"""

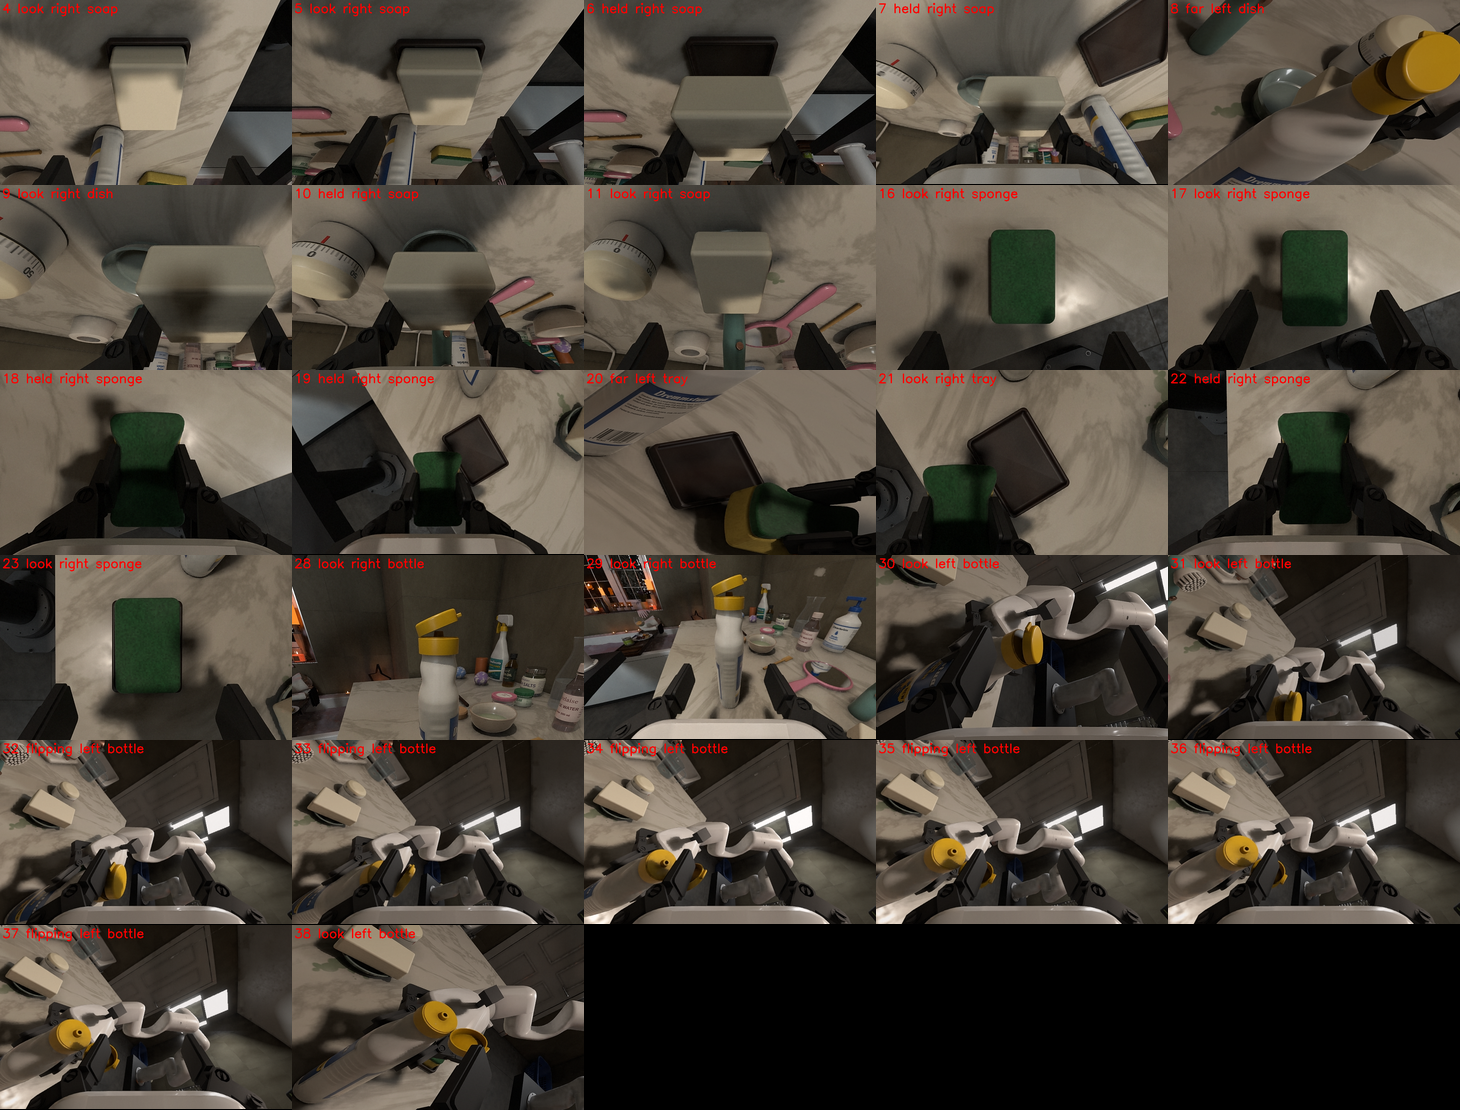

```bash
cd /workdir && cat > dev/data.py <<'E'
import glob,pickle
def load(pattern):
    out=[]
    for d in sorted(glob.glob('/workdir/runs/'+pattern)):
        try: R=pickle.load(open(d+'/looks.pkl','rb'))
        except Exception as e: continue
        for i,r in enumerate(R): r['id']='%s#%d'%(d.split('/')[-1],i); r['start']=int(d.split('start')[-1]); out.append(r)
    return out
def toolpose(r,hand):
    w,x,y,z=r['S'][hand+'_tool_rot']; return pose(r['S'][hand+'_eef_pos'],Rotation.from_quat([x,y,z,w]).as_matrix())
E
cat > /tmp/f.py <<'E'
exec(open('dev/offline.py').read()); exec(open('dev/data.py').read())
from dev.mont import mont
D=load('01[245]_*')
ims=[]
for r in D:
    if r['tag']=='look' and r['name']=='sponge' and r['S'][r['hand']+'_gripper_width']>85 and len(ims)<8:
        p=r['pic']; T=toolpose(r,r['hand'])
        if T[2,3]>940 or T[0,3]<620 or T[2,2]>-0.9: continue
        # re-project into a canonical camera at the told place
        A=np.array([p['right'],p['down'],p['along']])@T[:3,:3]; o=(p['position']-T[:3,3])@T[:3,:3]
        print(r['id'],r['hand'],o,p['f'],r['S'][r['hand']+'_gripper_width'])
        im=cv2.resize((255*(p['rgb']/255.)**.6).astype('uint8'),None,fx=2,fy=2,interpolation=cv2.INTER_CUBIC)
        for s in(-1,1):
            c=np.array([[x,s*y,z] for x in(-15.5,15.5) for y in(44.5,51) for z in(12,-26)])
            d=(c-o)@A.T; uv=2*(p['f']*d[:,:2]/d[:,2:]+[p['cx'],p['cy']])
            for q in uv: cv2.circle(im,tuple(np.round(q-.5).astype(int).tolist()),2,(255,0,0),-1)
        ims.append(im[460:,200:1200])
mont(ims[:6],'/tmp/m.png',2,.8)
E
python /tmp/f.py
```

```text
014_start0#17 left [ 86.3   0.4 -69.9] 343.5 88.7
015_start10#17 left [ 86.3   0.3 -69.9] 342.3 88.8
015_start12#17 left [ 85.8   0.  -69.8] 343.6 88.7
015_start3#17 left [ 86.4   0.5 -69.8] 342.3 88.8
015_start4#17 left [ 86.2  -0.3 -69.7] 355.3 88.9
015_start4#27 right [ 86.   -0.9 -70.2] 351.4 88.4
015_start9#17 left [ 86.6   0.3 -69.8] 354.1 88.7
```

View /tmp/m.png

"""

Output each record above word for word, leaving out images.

```bash
cd /workdir && cat > dev/data.py <<'E'
import glob,pickle
def load(pattern):
    out=[]
    for d in sorted(glob.glob('/workdir/runs/'+pattern)):
        try: R=pickle.load(open(d+'/looks.pkl','rb'))
        except Exception as e: continue
        for i,r in enumerate(R): r['id']='%s#%d'%(d.split('/')[-1],i); r['start']=int(d.split('start')[-1]); out.append(r)
    return out
def toolpose(r,hand):
    w,x,y,z=r['S'][hand+'_tool_rot']; return pose(r['S'][hand+'_eef_pos'],Rotation.from_quat([x,y,z,w]).as_matrix())
E
cat > /tmp/f.py <<'E'
exec(open('dev/offline.py').read()); exec(open('dev/data.py').read())
from dev.mont import mont
D=load('01[245]_*')
ims=[]
for r in D:
    if r['tag']=='look' and r['name']=='sponge' and r['S'][r['hand']+'_gripper_width']>85 and len(ims)<8:
        p=r['pic']; T=toolpose(r,r['hand'])
        if T[2,3]>940 or T[0,3]<620 or T[2,2]>-0.9: continue
        # re-project into a canonical camera at the told place
        A=np.array([p['right'],p['down'],p['along']])@T[:3,:3]; o=(p['position']-T[:3,3])@T[:3,:3]
        print(r['id'],r['hand'],o,p['f'],r['S'][r['hand']+'_gripper_width'])
        im=cv2.resize((255*(p['rgb']/255.)**.6).astype('uint8'),None,fx=2,fy=2,interpolation=cv2.INTER_CUBIC)
        for s in(-1,1):
            c=np.array([[x,s*y,z] for x in(-15.5,15.5) for y in(44.5,51) for z in(12,-26)])
            d=(c-o)@A.T; uv=2*(p['f']*d[:,:2]/d[:,2:]+[p['cx'],p['cy']])
            for q in uv: cv2.circle(im,tuple(np.round(q-.5).astype(int).tolist()),2,(255,0,0),-1)
        ims.append(im[460:,200:1200])
mont(ims[:6],'/tmp/m.png',2,.8)
E
python /tmp/f.py
```

```text
014_start0#17 left [ 86.3   0.4 -69.9] 343.5 88.7
015_start10#17 left [ 86.3   0.3 -69.9] 342.3 88.8
015_start12#17 left [ 85.8   0.  -69.8] 343.6 88.7
015_start3#17 left [ 86.4   0.5 -69.8] 342.3 88.8
015_start4#17 left [ 86.2  -0.3 -69.7] 355.3 88.9
015_start4#27 right [ 86.   -0.9 -70.2] 351.4 88.4
015_start9#17 left [ 86.6   0.3 -69.8] 354.1 88.7
```

View /tmp/m.png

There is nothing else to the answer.